Detlev Mehlis is out, and Serge Brammertz is in, as the U.N. palm-reading of the Syrian state's ruddy hands continues where the murder of Rafik Hariri had sought to leave off.
Born in 1962, Brammertz acquired degrees in law and criminology (followed by the doctorate, once again in law) and received appointment as National Magistrate in Belgium by age 35. He was made Federal Prosecutor five years later and International Criminal Court Deputy Prosecutor one year after that; this elevation to the adventurous body was greeted with the official announcement that "Belgium will continue to support any and all action which aims, through the ratification of the Statute of Rome by additional countries, to ensure that the International Criminal Court is endowed with universal jurisdiction."
Contrary, perhaps, to our instincts about these things, the latest tap upon Brammertz' shoulder, carried out as it has been by the soured and abashed Kofi Annan, has been greeted by at least some of the relevant Americans. "Bush administration officials reacted warmly to the news," The Washington Post relays, "saying that Brammertz has a reputation as a tough and thorough investigator." The Post goes on to report that said officials "have no objection to supporting a prosecutor recruited from the ICC," pointing out somewhat less warmly that the Court is, for those not keeping track, "an institution the United States has long opposed."
What is critical, and what the selection of Brammertz appears not to defeat, is the maintenance of an encircling and contracting wall of inevitability around the Syrian government: Brammertz steps into a role where objections are registered as car bombings and death threats are the norm (courtesy of Strugglers for the Unity and Freedom of the Levant, the thugs who have already shorn the 'threat' element from their treatment of high-profile anti-Syrian journalist MP Gibran Tueni, timed within hours on December 12 to the most recent Mehlis report).

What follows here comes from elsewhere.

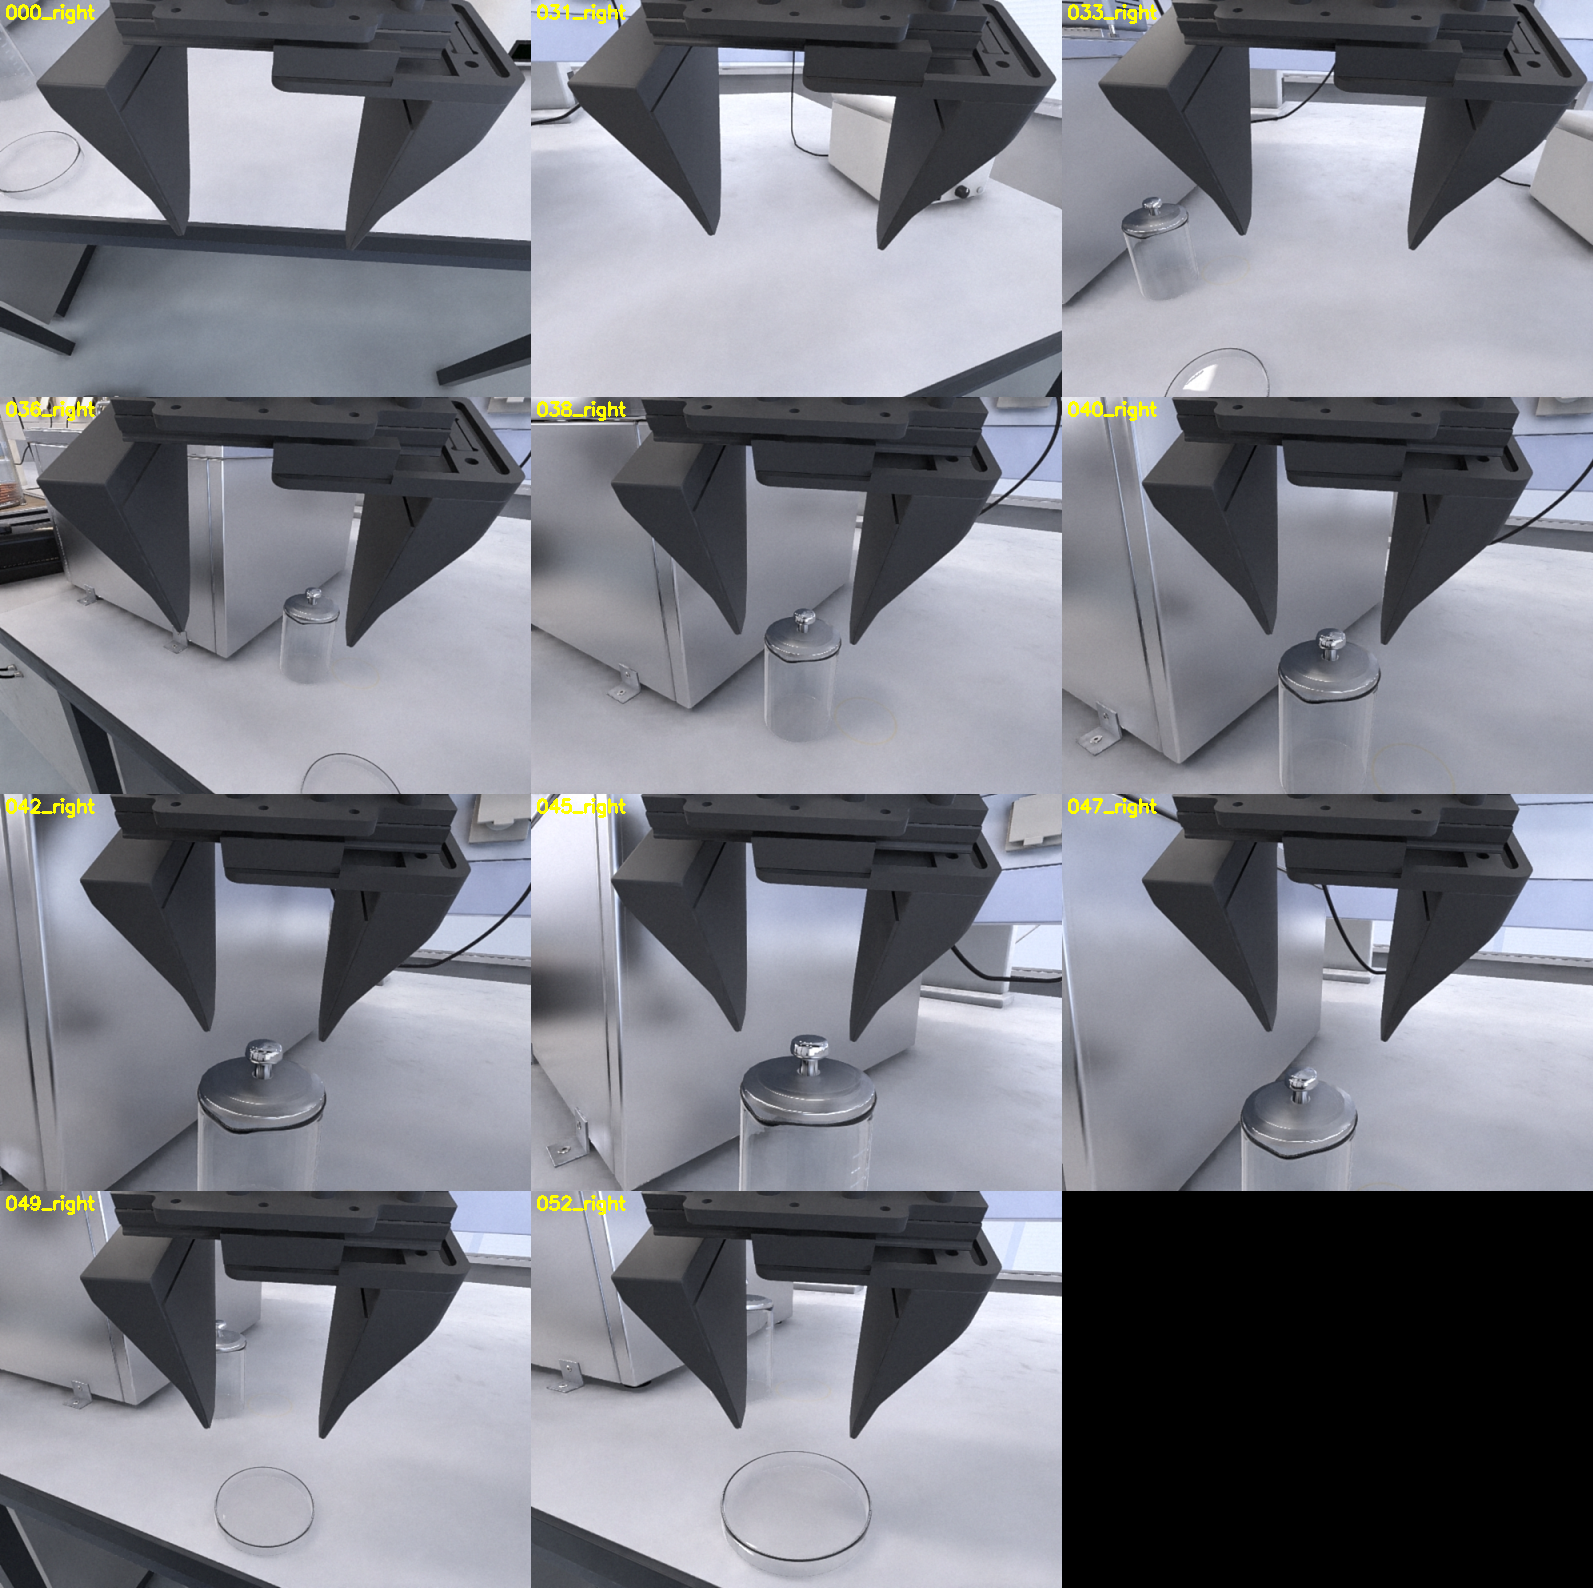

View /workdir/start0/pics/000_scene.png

The legacy of Hariri, through the investigation that memorializes his name, is that Syria is literally a case-study stomping grounds for the inexorable and quite nonviolent holding to account of what appears certainly to be a crank bloodnumb regime by the ministers of international law. Rarely do great-power interests overlap and coincide, and then in such a way as to line up with the prerogatives and obligations of the would-be universal criminal justice program. Pinning Bashar Assad and his family of cronies under a glare similar to that now trained on Ante Gotovina keeps international law robust but narrowly tailored, its targets a suitably exclusive rogue's gallery. To the extent that ICC lawyers are hired out personally by the United Nations for independent investigations against enemies of the United States specifically and ordered liberty as a whole, American opposition to the ICC takes on an academic flavor -- feeling more a matter of style than substance.
Of course, the entrenchment of a new, binding, and globe-spanning power of U.N. criminal law is substantial indeed, but in a world where power politics has always been the open secret of legitimate international norms, France, America, the United Nations, and everyone else short of Assad and his brethren stand everything to gain and nothing to lose from the all-for-one support of Brammertz' one-for-all assignment.